As readers, we are in a period of evolution. Although we still can’t multitask within an e-book, that moment is coming ... fast. Indeed, at the edges of the culture, we are already adjusting our ideas of what books are and how they operate.
- page 131.
... the core philosophical issue - is it still reading if we do it on the screen?
- page 133.
... the Net is making us smarter ... only if we define intelligence by the Net’s own standards. If we take a borader and more traditional view of intelligence - if we think about the depth of our thought, rather than just its speed - we have to come to a different and considerably darker conclusion.
- page 133 (quoting Nicholas Carr from The Shallows: What the Internet is Doing to Our Brains).
In the quiet spaces opened up by the prolonged, undistracted reading of a book, people made their own associations, drew their own inferences and analogies ,fostered their own ideas.
- page 134.
... the books I’ve downloaded to my iPod are not new to me, but rather works I know from other formats, from the physical, as well as the virtual world. In that sense, e-reading remains an ancillary activity, less about discovery than reassurance of a kind.
- pages 135-136.
... what is literature if not a gimmick, an illusion, in which we take the raw materials at our disposal (ink, paper, binary code, perspective) and fashion out of them a contrivance, an invention, an elaborate shadow play? The miracle is that we can believe any of it, that these tools, as imperfect as they are, can stir us into trusting something that is, on the most basic level, not actually there.
- pages 138-139.
... writers such as Joyce and Pound would have gone made for contemporary technology ...
- page 140.
... here again is what reading has to offer: the blurring of the boundaries that divide us, that keep us separate and apart.
- page 148.
I do not believe that anything is lasting; all of it will be taken from us in the end.
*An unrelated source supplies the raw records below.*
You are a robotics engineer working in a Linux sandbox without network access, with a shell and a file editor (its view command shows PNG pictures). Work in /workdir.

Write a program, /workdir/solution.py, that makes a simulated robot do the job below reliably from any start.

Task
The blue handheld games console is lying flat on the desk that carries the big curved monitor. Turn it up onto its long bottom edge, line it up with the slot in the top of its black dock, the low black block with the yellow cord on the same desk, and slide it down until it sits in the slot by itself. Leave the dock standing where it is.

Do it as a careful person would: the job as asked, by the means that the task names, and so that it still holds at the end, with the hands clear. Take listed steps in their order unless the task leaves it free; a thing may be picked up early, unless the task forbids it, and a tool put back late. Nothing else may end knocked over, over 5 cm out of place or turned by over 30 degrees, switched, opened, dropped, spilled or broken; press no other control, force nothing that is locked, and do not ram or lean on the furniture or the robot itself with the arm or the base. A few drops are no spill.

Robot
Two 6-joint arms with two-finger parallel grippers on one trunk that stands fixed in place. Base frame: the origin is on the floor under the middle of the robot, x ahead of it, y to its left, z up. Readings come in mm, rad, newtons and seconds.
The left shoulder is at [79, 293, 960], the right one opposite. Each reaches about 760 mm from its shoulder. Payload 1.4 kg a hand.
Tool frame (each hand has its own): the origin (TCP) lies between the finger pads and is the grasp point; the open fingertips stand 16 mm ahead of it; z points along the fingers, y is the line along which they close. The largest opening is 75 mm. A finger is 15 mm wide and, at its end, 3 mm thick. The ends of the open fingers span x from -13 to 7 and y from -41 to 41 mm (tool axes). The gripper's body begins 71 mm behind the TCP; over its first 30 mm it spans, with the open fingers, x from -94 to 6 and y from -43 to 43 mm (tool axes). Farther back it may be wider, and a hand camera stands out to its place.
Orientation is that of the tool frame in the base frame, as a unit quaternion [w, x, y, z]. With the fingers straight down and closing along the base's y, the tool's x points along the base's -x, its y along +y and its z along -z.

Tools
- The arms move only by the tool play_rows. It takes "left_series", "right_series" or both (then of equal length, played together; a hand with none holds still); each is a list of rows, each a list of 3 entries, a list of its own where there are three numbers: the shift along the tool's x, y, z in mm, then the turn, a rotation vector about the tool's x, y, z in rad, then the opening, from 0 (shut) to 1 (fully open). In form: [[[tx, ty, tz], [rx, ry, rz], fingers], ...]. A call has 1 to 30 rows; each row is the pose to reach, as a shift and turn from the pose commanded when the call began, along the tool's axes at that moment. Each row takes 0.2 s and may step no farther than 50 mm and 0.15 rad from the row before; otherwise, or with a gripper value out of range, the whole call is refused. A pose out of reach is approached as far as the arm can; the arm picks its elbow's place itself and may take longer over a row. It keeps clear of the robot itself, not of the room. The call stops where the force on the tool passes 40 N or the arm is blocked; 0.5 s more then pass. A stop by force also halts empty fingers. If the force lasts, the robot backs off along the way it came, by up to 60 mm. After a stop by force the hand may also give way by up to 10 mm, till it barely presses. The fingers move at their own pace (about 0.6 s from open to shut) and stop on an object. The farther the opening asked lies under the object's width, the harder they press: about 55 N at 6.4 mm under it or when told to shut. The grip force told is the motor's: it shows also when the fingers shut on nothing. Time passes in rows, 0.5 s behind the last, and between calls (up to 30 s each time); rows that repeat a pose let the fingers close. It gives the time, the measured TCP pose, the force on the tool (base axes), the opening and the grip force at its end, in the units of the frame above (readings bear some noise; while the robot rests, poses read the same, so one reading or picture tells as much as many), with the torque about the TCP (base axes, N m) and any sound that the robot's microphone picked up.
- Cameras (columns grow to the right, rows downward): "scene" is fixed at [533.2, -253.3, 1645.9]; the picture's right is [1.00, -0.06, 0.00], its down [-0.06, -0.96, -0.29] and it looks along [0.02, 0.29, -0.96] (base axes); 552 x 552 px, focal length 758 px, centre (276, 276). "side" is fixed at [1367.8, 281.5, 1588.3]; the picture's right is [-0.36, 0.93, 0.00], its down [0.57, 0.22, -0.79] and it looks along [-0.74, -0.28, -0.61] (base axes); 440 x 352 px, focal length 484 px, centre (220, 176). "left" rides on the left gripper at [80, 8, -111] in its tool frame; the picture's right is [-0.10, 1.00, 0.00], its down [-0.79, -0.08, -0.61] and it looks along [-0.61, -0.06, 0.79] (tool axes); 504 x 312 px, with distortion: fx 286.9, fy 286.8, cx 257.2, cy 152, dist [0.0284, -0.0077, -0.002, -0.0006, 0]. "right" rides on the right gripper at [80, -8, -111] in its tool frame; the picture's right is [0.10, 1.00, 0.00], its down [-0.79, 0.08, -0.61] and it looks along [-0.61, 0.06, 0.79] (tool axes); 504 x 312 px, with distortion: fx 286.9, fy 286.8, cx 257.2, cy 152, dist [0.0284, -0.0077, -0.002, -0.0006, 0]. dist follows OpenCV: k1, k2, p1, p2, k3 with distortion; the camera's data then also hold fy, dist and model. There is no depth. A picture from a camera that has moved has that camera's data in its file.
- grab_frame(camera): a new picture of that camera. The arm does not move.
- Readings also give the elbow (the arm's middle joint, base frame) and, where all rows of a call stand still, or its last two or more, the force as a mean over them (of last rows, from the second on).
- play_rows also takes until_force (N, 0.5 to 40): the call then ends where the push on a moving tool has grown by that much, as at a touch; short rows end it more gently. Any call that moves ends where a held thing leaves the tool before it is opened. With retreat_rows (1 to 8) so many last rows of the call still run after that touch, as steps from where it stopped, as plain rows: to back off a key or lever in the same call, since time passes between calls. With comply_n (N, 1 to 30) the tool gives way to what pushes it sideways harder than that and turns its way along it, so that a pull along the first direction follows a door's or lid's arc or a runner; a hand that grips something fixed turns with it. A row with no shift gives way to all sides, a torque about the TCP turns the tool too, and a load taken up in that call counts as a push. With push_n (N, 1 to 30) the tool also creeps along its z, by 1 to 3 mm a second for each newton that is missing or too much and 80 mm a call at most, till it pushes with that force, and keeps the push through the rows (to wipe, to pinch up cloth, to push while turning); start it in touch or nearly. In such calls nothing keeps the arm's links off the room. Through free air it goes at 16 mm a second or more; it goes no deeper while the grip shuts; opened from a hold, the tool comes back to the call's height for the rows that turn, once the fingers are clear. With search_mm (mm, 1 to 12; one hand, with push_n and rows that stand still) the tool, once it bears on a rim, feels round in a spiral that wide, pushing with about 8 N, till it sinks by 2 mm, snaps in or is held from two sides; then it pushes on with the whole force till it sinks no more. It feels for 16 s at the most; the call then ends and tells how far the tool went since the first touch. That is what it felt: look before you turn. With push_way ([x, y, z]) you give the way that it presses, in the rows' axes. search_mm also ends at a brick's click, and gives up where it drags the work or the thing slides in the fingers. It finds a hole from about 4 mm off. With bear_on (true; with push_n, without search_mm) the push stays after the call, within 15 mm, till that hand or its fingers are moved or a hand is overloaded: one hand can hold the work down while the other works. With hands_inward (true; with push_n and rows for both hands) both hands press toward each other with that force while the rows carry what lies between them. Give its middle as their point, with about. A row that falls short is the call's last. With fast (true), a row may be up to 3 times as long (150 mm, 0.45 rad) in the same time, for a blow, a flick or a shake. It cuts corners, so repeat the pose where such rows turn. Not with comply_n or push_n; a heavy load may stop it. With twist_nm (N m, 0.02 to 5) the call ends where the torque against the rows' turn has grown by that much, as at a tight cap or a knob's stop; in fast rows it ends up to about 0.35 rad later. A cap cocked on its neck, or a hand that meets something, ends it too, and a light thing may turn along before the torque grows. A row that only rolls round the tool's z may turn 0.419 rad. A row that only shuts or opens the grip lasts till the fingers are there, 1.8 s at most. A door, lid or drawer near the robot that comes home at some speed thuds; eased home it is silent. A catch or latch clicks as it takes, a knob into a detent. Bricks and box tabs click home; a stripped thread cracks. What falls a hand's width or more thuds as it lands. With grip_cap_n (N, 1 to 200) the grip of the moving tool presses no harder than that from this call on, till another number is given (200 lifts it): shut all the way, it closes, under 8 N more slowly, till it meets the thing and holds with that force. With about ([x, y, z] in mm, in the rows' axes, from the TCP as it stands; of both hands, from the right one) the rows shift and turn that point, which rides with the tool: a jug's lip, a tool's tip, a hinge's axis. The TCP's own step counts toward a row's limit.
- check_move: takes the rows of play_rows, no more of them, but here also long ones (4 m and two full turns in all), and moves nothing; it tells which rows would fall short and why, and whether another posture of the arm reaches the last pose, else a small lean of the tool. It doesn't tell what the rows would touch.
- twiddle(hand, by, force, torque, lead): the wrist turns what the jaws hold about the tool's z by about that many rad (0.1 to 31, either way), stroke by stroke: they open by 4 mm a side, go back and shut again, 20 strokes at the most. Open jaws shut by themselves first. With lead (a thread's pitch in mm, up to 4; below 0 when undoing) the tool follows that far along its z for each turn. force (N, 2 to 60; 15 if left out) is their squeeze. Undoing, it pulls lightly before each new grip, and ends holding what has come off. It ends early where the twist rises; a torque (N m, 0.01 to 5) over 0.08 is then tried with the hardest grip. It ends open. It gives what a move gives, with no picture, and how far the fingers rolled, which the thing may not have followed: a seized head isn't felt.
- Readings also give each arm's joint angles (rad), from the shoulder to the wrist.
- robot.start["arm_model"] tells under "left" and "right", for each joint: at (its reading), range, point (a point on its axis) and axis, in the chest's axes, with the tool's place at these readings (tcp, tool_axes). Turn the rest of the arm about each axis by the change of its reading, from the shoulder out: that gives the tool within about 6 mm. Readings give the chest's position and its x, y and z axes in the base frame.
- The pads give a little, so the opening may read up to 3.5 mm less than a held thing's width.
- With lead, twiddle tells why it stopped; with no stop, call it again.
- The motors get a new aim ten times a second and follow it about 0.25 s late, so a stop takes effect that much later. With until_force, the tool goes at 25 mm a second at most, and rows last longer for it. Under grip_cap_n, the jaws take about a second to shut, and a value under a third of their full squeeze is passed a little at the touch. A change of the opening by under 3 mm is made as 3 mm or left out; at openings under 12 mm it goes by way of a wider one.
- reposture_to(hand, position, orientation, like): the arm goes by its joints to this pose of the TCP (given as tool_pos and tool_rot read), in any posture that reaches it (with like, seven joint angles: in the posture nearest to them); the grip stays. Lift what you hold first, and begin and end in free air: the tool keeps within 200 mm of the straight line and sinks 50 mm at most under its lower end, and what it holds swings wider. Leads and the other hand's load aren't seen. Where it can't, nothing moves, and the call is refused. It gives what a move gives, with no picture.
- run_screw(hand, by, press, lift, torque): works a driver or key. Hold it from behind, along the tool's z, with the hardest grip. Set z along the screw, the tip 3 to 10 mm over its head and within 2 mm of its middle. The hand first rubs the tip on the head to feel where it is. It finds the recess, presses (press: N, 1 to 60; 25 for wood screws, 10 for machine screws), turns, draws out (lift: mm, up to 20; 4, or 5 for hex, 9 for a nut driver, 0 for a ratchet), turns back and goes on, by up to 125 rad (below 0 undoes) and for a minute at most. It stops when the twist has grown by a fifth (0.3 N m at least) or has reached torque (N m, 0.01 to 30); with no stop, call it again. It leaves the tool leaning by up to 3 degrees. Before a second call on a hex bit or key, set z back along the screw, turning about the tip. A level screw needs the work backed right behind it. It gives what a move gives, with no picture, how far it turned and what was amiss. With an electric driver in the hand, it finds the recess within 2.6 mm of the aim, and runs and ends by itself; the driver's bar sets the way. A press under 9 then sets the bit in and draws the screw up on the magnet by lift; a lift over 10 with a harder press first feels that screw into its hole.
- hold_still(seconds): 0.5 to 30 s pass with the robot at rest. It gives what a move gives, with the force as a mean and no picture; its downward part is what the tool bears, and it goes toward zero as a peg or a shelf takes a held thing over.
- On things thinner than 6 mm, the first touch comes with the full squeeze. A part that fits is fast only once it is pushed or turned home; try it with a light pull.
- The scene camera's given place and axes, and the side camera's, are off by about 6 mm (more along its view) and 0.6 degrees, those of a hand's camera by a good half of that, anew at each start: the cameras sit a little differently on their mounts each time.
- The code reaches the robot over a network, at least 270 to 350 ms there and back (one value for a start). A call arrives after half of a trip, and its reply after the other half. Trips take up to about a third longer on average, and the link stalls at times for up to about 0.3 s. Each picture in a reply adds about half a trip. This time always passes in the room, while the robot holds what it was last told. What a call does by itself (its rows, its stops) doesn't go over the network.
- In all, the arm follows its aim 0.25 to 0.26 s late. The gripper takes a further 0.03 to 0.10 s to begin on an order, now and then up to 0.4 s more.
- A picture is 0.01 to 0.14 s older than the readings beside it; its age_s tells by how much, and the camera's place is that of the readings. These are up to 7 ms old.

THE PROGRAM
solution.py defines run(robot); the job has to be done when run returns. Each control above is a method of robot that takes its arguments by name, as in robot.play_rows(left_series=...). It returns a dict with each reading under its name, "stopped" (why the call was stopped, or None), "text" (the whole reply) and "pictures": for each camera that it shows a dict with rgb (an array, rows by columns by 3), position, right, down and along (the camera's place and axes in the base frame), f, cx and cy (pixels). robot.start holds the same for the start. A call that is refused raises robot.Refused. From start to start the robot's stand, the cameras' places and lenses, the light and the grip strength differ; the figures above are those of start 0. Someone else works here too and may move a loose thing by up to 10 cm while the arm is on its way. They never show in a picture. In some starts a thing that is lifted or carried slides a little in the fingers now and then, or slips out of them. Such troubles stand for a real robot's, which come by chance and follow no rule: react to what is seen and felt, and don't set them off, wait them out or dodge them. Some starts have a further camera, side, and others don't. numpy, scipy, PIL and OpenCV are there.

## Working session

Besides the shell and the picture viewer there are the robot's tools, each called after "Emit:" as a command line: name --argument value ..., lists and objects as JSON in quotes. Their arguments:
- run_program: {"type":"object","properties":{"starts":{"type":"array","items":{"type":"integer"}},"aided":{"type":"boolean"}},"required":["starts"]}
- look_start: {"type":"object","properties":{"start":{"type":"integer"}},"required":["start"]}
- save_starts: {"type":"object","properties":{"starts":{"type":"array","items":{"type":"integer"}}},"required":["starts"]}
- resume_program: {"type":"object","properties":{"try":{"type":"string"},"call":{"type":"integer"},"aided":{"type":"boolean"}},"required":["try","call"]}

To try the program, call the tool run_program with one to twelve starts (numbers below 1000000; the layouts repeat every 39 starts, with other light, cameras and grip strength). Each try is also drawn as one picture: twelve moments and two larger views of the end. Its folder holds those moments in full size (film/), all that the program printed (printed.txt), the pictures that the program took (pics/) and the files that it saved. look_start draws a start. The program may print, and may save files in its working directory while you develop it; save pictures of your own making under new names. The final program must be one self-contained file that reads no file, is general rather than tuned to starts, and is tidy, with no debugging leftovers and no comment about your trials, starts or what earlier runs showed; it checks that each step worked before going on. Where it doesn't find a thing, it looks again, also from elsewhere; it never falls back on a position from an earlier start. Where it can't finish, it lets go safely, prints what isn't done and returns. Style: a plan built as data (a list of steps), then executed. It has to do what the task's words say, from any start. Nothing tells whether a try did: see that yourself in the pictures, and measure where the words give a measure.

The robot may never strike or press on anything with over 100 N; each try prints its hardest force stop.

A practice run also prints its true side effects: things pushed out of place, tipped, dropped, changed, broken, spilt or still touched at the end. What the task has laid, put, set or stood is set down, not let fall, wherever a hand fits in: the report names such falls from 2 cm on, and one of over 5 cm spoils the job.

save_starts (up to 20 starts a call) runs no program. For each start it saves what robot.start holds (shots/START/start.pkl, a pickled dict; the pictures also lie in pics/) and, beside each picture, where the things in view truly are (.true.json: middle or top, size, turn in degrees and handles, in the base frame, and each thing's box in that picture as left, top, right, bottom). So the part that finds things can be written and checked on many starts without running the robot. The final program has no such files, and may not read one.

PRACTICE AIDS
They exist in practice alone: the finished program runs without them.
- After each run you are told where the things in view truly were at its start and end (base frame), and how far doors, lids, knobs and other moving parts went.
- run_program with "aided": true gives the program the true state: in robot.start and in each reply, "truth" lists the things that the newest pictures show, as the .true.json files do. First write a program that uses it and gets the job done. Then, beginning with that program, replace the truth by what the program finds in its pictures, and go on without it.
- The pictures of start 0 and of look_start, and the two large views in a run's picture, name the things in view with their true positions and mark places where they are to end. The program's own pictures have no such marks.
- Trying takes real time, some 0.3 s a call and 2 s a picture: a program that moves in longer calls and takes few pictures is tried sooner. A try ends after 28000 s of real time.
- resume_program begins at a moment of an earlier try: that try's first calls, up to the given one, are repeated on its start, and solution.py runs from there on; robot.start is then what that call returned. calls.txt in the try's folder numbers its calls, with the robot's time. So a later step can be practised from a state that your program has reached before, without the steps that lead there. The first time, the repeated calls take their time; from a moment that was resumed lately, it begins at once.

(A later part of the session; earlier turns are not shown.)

Chaos, entropy .. the best that we can hope for are a few transcendent moments, in which we bridge the gap of our loneliness and come together with another human being. This is what reading has always meant to me and what, even more, it means to me now.
- pages 148-149.
This is the burden of technology, that we are never disconnected, never out of touch. And yet, reading is, by its nature, a strategy for displacement, for pulling back from the circumstances of the present and immersing in the textures of a different life.
- page 150.
Reading ... is an act of resistance in a landscape of distraction, a matter of engagement in a society that seems to want nothing more than for us to disengage. It connects us at the deepest level; it is slow, rather than fast. That is its beauty and its challenge: in a culture of instant information, it requires us to pace ourselves. What does it mean, this notion of slow reading? Most fundamentally, it returns us to a reckoning with time.
- page 150
We regain the world by withdrawing from it just a little, by stepping back from the noise, the tumult, to discover our reflections in another mind. As we do, we join a broader conversation, by which we both transcend ourselves and are enlarged.
- page 151.
... reading becomes an act of meditation, with all of meditation’s attendant difficulty and
grace.
- page 151.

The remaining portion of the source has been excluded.